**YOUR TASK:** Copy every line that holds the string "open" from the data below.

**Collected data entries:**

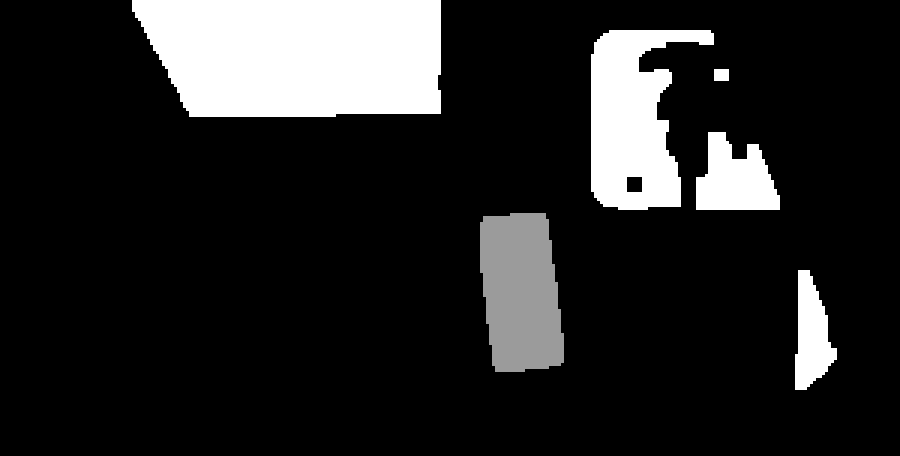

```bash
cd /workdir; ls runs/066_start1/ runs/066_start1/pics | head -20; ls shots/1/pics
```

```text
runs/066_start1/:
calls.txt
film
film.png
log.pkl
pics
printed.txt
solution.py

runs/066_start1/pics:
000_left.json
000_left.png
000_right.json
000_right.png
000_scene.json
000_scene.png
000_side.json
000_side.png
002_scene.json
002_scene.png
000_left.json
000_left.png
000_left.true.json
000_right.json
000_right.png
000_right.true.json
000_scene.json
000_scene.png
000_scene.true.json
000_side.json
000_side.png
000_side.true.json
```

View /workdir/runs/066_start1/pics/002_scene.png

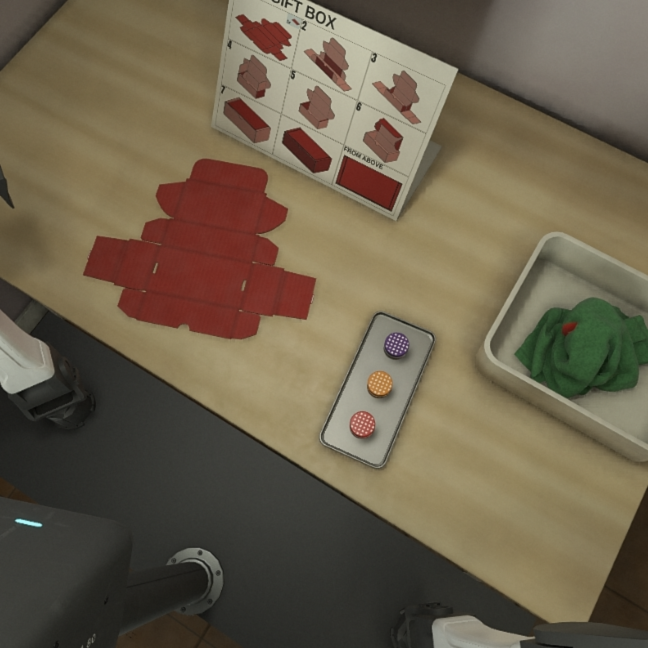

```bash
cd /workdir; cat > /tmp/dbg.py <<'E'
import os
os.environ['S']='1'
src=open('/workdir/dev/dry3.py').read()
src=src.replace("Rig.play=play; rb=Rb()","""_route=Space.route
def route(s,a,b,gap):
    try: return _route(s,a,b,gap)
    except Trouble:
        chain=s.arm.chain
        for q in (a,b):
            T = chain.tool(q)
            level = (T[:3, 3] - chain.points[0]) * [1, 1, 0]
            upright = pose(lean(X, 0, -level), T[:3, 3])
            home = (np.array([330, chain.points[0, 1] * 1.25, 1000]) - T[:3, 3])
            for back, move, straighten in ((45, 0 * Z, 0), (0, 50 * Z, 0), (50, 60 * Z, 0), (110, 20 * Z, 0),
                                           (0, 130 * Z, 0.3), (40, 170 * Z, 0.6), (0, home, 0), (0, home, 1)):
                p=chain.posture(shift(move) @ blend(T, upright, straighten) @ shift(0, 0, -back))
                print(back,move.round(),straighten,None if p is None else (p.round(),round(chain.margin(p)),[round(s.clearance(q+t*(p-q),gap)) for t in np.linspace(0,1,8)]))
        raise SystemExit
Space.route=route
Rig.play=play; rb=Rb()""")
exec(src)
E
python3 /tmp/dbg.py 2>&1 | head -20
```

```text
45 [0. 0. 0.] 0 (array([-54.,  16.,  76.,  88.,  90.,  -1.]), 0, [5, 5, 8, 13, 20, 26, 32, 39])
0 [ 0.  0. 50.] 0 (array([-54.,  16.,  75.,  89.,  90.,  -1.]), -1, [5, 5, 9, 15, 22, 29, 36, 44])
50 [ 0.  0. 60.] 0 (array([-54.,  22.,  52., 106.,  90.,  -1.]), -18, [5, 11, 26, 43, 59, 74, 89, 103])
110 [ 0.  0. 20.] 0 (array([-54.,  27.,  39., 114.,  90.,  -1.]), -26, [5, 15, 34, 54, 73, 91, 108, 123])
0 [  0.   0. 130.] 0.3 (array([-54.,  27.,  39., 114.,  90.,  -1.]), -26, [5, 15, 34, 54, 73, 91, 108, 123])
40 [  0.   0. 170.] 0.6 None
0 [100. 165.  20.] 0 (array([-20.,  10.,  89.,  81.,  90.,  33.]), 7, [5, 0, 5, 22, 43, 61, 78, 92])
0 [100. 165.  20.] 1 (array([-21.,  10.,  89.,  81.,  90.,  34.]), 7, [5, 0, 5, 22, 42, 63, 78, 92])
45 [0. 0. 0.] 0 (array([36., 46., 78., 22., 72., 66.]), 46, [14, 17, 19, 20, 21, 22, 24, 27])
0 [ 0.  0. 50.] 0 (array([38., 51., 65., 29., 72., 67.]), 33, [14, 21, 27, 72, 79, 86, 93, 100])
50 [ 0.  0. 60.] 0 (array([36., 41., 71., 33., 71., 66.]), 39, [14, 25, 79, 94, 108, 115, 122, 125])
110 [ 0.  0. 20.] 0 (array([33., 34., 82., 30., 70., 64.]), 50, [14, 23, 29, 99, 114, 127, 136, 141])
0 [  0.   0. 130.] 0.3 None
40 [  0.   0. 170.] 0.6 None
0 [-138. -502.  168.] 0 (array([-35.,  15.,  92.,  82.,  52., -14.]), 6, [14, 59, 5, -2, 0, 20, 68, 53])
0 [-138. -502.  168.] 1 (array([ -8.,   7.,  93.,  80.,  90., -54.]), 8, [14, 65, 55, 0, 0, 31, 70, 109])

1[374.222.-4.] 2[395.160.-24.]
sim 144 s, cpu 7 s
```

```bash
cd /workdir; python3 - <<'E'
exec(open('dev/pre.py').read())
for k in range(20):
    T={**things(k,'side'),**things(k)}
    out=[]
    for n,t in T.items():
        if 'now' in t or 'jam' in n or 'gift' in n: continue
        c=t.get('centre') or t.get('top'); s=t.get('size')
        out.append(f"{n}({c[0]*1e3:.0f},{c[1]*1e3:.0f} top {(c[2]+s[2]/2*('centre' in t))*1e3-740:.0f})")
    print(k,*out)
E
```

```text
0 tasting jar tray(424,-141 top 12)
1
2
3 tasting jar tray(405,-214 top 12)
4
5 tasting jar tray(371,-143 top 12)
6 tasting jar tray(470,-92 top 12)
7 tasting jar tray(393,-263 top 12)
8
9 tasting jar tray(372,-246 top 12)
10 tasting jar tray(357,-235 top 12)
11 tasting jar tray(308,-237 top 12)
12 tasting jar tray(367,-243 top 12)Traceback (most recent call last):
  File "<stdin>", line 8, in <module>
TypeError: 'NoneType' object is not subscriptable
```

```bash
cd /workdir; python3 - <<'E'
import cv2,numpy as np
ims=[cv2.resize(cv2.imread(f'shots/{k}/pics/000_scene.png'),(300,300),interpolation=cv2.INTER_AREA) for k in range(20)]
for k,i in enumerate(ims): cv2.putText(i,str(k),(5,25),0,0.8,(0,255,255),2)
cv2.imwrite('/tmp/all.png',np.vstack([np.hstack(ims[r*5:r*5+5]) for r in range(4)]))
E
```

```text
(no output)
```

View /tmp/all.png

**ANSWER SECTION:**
src=open('/workdir/dev/dry3.py').read()
exec(open('dev/pre.py').read())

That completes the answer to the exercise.